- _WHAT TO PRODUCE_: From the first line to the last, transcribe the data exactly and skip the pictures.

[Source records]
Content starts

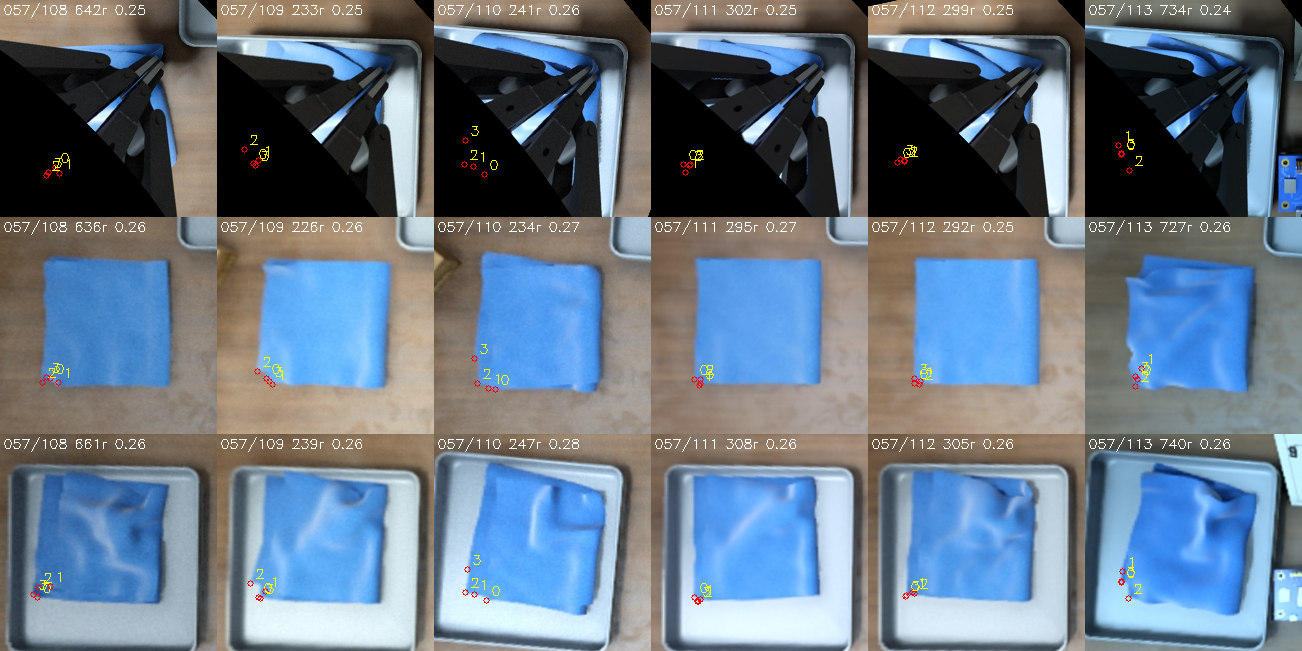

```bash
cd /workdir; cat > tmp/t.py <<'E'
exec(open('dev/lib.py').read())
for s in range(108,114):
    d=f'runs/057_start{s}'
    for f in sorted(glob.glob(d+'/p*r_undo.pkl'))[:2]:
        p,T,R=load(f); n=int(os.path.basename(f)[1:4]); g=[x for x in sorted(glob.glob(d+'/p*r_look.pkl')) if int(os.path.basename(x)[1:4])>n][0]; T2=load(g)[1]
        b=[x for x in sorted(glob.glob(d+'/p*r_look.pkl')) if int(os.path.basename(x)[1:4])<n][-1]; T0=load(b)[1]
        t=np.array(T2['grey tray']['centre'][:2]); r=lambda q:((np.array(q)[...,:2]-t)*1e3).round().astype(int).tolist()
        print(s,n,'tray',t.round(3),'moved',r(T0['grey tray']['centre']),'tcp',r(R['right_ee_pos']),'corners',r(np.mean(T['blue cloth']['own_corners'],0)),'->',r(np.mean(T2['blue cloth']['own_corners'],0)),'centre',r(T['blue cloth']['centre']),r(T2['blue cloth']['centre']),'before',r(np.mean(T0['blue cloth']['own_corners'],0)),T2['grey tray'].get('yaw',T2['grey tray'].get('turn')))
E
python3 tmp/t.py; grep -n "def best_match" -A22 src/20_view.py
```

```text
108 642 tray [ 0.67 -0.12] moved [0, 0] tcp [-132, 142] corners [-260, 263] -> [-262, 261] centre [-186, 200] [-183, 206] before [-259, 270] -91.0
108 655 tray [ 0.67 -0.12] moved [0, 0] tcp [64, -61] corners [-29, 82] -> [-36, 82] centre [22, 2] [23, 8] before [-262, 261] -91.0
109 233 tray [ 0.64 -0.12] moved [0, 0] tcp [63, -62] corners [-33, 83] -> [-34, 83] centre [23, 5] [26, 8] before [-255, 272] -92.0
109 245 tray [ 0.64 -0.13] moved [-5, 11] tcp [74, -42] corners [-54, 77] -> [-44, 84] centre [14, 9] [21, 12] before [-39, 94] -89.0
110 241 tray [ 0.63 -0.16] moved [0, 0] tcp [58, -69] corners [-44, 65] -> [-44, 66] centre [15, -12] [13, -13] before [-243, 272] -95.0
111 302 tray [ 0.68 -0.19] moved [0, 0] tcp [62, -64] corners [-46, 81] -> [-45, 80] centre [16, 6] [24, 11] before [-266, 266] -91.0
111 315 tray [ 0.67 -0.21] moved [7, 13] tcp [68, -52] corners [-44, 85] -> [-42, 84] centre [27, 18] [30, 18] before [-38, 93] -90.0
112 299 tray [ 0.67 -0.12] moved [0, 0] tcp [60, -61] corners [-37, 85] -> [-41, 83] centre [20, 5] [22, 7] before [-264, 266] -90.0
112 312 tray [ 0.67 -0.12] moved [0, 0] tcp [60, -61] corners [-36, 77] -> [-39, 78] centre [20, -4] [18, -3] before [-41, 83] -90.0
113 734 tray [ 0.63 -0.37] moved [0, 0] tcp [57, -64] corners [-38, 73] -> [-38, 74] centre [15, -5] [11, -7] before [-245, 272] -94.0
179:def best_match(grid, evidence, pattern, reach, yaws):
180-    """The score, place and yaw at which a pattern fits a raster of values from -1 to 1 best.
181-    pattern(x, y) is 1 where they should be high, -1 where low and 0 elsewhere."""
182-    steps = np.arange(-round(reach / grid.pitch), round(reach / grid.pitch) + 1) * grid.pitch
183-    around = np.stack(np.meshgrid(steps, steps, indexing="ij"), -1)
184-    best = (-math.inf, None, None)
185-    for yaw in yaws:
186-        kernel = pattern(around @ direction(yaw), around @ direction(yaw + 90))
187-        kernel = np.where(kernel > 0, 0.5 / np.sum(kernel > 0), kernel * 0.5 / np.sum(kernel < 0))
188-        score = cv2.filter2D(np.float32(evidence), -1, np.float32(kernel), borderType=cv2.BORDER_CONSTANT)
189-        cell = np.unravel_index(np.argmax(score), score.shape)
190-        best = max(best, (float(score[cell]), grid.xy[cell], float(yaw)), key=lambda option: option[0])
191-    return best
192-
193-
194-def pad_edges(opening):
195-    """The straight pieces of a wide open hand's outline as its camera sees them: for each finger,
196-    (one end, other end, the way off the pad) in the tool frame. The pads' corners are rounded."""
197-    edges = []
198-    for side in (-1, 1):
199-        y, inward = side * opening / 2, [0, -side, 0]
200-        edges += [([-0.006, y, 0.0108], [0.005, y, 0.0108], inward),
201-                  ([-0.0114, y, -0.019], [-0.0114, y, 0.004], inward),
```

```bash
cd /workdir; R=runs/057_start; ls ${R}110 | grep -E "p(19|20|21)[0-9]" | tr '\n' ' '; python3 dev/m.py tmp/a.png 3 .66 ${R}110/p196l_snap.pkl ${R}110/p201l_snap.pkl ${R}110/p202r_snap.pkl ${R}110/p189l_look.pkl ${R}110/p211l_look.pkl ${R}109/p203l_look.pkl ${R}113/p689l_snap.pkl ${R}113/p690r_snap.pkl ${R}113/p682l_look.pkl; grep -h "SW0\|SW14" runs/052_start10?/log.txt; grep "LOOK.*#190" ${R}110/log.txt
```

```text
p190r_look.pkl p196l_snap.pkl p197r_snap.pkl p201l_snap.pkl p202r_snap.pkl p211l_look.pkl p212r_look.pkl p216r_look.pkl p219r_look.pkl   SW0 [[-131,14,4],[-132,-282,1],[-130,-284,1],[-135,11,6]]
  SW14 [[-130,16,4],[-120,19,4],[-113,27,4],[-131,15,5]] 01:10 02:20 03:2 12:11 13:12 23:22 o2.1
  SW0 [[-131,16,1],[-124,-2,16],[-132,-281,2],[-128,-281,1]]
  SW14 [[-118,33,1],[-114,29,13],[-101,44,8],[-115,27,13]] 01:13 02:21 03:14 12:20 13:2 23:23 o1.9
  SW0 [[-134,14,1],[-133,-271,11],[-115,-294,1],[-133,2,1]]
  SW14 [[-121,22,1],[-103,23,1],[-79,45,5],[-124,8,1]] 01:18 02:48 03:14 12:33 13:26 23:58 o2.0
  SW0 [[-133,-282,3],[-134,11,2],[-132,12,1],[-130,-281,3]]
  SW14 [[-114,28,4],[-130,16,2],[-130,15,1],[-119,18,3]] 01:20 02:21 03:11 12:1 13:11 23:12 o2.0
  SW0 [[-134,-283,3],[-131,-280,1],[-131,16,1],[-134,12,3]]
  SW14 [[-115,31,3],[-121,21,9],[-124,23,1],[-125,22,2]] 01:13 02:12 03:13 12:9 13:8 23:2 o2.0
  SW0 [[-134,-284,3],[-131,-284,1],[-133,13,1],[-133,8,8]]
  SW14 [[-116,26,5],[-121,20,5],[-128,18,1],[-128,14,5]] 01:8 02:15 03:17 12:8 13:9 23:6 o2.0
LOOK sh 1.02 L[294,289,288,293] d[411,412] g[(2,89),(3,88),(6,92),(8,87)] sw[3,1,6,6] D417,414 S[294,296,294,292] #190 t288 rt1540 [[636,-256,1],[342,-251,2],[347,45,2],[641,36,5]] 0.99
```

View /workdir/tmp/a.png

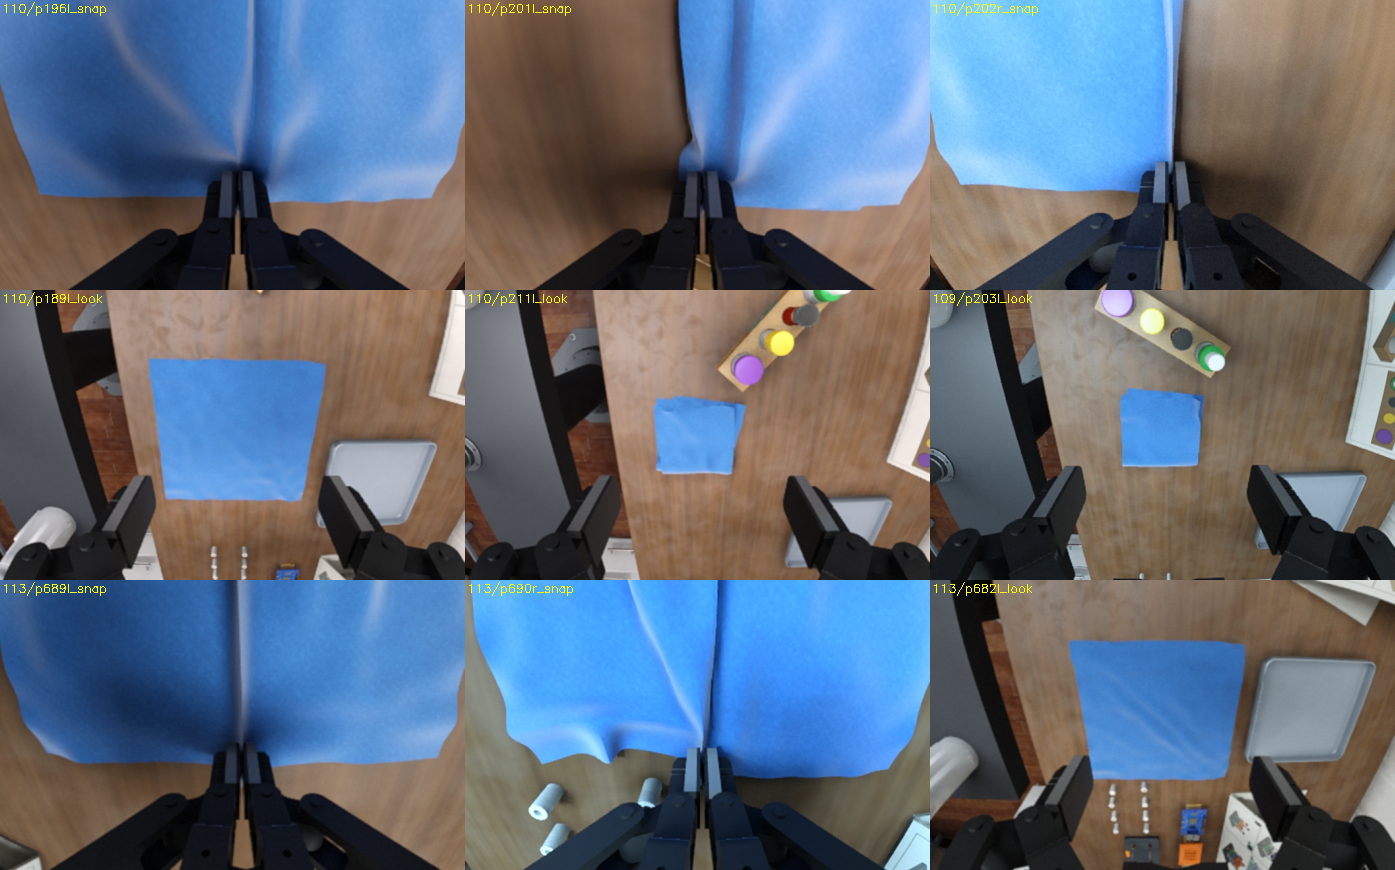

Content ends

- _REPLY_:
```bash
cd /workdir; cat > tmp/t.py <<'E'
exec(open('dev/lib.py').read())
for s in range(108,114):
    d=f'runs/057_start{s}'
    for f in sorted(glob.glob(d+'/p*r_undo.pkl'))[:2]:
        p,T,R=load(f); n=int(os.path.basename(f)[1:4]); g=[x for x in sorted(glob.glob(d+'/p*r_look.pkl')) if int(os.path.basename(x)[1:4])>n][0]; T2=load(g)[1]
        b=[x for x in sorted(glob.glob(d+'/p*r_look.pkl')) if int(os.path.basename(x)[1:4])<n][-1]; T0=load(b)[1]
        t=np.array(T2['grey tray']['centre'][:2]); r=lambda q:((np.array(q)[...,:2]-t)*1e3).round().astype(int).tolist()
        print(s,n,'tray',t.round(3),'moved',r(T0['grey tray']['centre']),'tcp',r(R['right_ee_pos']),'corners',r(np.mean(T['blue cloth']['own_corners'],0)),'->',r(np.mean(T2['blue cloth']['own_corners'],0)),'centre',r(T['blue cloth']['centre']),r(T2['blue cloth']['centre']),'before',r(np.mean(T0['blue cloth']['own_corners'],0)),T2['grey tray'].get('yaw',T2['grey tray'].get('turn')))
E
python3 tmp/t.py; grep -n "def best_match" -A22 src/20_view.py
```

```text
108 642 tray [ 0.67 -0.12] moved [0, 0] tcp [-132, 142] corners [-260, 263] -> [-262, 261] centre [-186, 200] [-183, 206] before [-259, 270] -91.0
108 655 tray [ 0.67 -0.12] moved [0, 0] tcp [64, -61] corners [-29, 82] -> [-36, 82] centre [22, 2] [23, 8] before [-262, 261] -91.0
109 233 tray [ 0.64 -0.12] moved [0, 0] tcp [63, -62] corners [-33, 83] -> [-34, 83] centre [23, 5] [26, 8] before [-255, 272] -92.0
109 245 tray [ 0.64 -0.13] moved [-5, 11] tcp [74, -42] corners [-54, 77] -> [-44, 84] centre [14, 9] [21, 12] before [-39, 94] -89.0
110 241 tray [ 0.63 -0.16] moved [0, 0] tcp [58, -69] corners [-44, 65] -> [-44, 66] centre [15, -12] [13, -13] before [-243, 272] -95.0
111 302 tray [ 0.68 -0.19] moved [0, 0] tcp [62, -64] corners [-46, 81] -> [-45, 80] centre [16, 6] [24, 11] before [-266, 266] -91.0
111 315 tray [ 0.67 -0.21] moved [7, 13] tcp [68, -52] corners [-44, 85] -> [-42, 84] centre [27, 18] [30, 18] before [-38, 93] -90.0
112 299 tray [ 0.67 -0.12] moved [0, 0] tcp [60, -61] corners [-37, 85] -> [-41, 83] centre [20, 5] [22, 7] before [-264, 266] -90.0
112 312 tray [ 0.67 -0.12] moved [0, 0] tcp [60, -61] corners [-36, 77] -> [-39, 78] centre [20, -4] [18, -3] before [-41, 83] -90.0
113 734 tray [ 0.63 -0.37] moved [0, 0] tcp [57, -64] corners [-38, 73] -> [-38, 74] centre [15, -5] [11, -7] before [-245, 272] -94.0
179:def best_match(grid, evidence, pattern, reach, yaws):
180-    """The score, place and yaw at which a pattern fits a raster of values from -1 to 1 best.
181-    pattern(x, y) is 1 where they should be high, -1 where low and 0 elsewhere."""
182-    steps = np.arange(-round(reach / grid.pitch), round(reach / grid.pitch) + 1) * grid.pitch
183-    around = np.stack(np.meshgrid(steps, steps, indexing="ij"), -1)
184-    best = (-math.inf, None, None)
185-    for yaw in yaws:
186-        kernel = pattern(around @ direction(yaw), around @ direction(yaw + 90))
187-        kernel = np.where(kernel > 0, 0.5 / np.sum(kernel > 0), kernel * 0.5 / np.sum(kernel < 0))
188-        score = cv2.filter2D(np.float32(evidence), -1, np.float32(kernel), borderType=cv2.BORDER_CONSTANT)
189-        cell = np.unravel_index(np.argmax(score), score.shape)
190-        best = max(best, (float(score[cell]), grid.xy[cell], float(yaw)), key=lambda option: option[0])
191-    return best
192-
193-
194-def pad_edges(opening):
195-    """The straight pieces of a wide open hand's outline as its camera sees them: for each finger,
196-    (one end, other end, the way off the pad) in the tool frame. The pads' corners are rounded."""
197-    edges = []
198-    for side in (-1, 1):
199-        y, inward = side * opening / 2, [0, -side, 0]
200-        edges += [([-0.006, y, 0.0108], [0.005, y, 0.0108], inward),
201-                  ([-0.0114, y, -0.019], [-0.0114, y, 0.004], inward),
```

```bash
cd /workdir; R=runs/057_start; ls ${R}110 | grep -E "p(19|20|21)[0-9]" | tr '\n' ' '; python3 dev/m.py tmp/a.png 3 .66 ${R}110/p196l_snap.pkl ${R}110/p201l_snap.pkl ${R}110/p202r_snap.pkl ${R}110/p189l_look.pkl ${R}110/p211l_look.pkl ${R}109/p203l_look.pkl ${R}113/p689l_snap.pkl ${R}113/p690r_snap.pkl ${R}113/p682l_look.pkl; grep -h "SW0\|SW14" runs/052_start10?/log.txt; grep "LOOK.*#190" ${R}110/log.txt
```

```text
p190r_look.pkl p196l_snap.pkl p197r_snap.pkl p201l_snap.pkl p202r_snap.pkl p211l_look.pkl p212r_look.pkl p216r_look.pkl p219r_look.pkl   SW0 [[-131,14,4],[-132,-282,1],[-130,-284,1],[-135,11,6]]
  SW14 [[-130,16,4],[-120,19,4],[-113,27,4],[-131,15,5]] 01:10 02:20 03:2 12:11 13:12 23:22 o2.1
  SW0 [[-131,16,1],[-124,-2,16],[-132,-281,2],[-128,-281,1]]
  SW14 [[-118,33,1],[-114,29,13],[-101,44,8],[-115,27,13]] 01:13 02:21 03:14 12:20 13:2 23:23 o1.9
  SW0 [[-134,14,1],[-133,-271,11],[-115,-294,1],[-133,2,1]]
  SW14 [[-121,22,1],[-103,23,1],[-79,45,5],[-124,8,1]] 01:18 02:48 03:14 12:33 13:26 23:58 o2.0
  SW0 [[-133,-282,3],[-134,11,2],[-132,12,1],[-130,-281,3]]
  SW14 [[-114,28,4],[-130,16,2],[-130,15,1],[-119,18,3]] 01:20 02:21 03:11 12:1 13:11 23:12 o2.0
  SW0 [[-134,-283,3],[-131,-280,1],[-131,16,1],[-134,12,3]]
  SW14 [[-115,31,3],[-121,21,9],[-124,23,1],[-125,22,2]] 01:13 02:12 03:13 12:9 13:8 23:2 o2.0
  SW0 [[-134,-284,3],[-131,-284,1],[-133,13,1],[-133,8,8]]
  SW14 [[-116,26,5],[-121,20,5],[-128,18,1],[-128,14,5]] 01:8 02:15 03:17 12:8 13:9 23:6 o2.0
LOOK sh 1.02 L[294,289,288,293] d[411,412] g[(2,89),(3,88),(6,92),(8,87)] sw[3,1,6,6] D417,414 S[294,296,294,292] #190 t288 rt1540 [[636,-256,1],[342,-251,2],[347,45,2],[641,36,5]] 0.99
```

View /workdir/tmp/a.png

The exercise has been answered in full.